Liegt keine Gefahr vor, wenn man sich ausgesperrt hat, ist der Schlüsseldienst für die Türöffnung zustän
„Eine gewöhnliche Türöffnung, bei der die Tür ins Schloss gefallen ist, sollte sich bei einem seriösen Schlüsseldienst in einem finanziellen Rahmen von 100 bis 150 Euro bewegen“, sagt Hans Werner Ziegler, Fachberater der Augsburger Verbraucherzentrale. Bei unseriösen Anbietern hingegen starten die Preise oft erst bei einer Summe von 400 Euro. Es ließen sich dann Kosten für Maschineneinsatz, für
An- und Abfahrt und zusätzliche Sonderzuschläge auf der Rechnung finden. Unseriöse Dienstleister seien darauf aus, das Geld für die Türöffnung sofort abzukassieren, so Ziegler. Es gehe so weit, dass sie bereit sind, die Kundschaft bis zum nächsten Geldautomaten zu fahren. „Oft lassen sie den Kunden gar nicht in die Wohnung, bevor er nicht zahlt“, meint der Fachberater.
Wenn man sich aus seiner Wohnung
ausgesperrt hat, solle man auf keinen Fall aus Zeitnot den erstbesten Schlüsseldienst beauftragen, rät Ziegler. Im Internet stößt man nach seinen Worten meistens als Erstes auf Anzeigen und lande so schnell in den Fängen von unseriösen Dienstleistern. „Die wirklich seriösen Anbieter stehen viel weiter hinten. Das sind in der Regel ansässige Firmen, die ein eigenes Geschäft oder einen Handwerksbetrieb unterhalten. Dadig. ran erkennt man einen seriösen Schlüsseldienst“, sagt Ziegler. Am besten suche man sich schon im Vorhinein in Ruhe einen seriösen Ansprechpartner und hinterlege die Nummer in seinem Handy, um sie im Fall der Fälle parat zu haben und ruhig zu bleiben.

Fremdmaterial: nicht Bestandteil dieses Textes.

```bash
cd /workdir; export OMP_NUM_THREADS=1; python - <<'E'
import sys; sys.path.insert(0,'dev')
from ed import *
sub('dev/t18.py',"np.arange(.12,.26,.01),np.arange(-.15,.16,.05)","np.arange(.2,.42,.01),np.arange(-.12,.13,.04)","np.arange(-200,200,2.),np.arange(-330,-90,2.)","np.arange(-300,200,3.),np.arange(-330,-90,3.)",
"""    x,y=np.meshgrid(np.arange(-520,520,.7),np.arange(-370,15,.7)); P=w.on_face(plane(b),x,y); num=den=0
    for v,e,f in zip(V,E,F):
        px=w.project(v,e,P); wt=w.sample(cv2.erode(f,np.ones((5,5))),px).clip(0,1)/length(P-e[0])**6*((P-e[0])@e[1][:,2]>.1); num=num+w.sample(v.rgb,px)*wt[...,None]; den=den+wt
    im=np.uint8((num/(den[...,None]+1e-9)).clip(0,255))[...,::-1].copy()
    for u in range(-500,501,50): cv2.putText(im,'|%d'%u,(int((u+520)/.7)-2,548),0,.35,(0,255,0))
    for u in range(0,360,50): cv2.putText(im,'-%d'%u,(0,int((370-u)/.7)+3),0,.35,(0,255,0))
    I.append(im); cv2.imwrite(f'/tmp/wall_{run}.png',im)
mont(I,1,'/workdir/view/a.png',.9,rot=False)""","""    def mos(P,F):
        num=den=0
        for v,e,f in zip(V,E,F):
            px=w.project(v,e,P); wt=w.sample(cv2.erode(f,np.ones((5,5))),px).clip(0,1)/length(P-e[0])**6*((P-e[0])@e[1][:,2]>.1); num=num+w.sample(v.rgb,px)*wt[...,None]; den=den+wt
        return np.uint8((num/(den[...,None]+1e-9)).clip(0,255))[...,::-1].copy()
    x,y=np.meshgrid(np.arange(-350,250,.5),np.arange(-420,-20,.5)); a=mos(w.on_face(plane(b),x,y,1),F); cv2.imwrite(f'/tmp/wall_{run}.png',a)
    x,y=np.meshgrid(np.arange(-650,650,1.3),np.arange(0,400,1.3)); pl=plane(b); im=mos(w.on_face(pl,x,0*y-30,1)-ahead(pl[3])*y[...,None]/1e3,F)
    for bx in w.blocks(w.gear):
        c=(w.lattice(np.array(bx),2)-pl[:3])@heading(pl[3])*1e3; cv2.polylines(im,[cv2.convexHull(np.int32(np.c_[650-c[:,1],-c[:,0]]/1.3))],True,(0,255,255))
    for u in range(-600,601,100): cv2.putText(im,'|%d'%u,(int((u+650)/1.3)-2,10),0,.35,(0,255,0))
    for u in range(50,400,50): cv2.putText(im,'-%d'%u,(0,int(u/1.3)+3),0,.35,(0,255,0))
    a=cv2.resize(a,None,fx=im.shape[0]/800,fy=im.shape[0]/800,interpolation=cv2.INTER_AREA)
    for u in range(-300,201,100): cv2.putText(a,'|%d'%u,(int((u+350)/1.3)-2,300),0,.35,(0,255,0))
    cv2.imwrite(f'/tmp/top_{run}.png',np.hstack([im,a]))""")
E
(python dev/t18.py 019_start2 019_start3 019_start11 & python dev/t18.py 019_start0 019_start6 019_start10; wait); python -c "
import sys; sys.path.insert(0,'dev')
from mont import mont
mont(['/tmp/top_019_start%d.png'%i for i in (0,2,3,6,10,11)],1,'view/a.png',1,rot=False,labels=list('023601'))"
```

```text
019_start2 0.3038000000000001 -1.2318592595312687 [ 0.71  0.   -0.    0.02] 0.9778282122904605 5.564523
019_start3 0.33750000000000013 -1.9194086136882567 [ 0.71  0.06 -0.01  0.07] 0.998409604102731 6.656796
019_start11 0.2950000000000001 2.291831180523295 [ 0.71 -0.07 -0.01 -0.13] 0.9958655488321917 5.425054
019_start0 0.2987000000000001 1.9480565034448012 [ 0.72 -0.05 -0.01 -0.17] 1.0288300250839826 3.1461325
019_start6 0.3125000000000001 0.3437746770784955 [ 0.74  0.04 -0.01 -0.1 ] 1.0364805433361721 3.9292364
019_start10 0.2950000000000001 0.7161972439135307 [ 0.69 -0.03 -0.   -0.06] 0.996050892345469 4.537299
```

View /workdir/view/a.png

Wenn man handwerklich geschickt ist, habe man gute Chancen, eine zugefallene Tür mithilfe einer Checkkarte selbst zu öffnen, so der Fachberater. Wohne man im Erdgeschoss, könne man auch versuchen, eine Fensterscheibe so einzuwerfen, dass man Zutritt zu seiner Wohnung bekommt. „Eine Fensterscheibe kann ich für 50 Euro ersetzen, das ist ein Bruchteil davon, was ich bei einem unseriösen Anbieter für eine Türöffnung zahlen würde“, sagt Ziegler.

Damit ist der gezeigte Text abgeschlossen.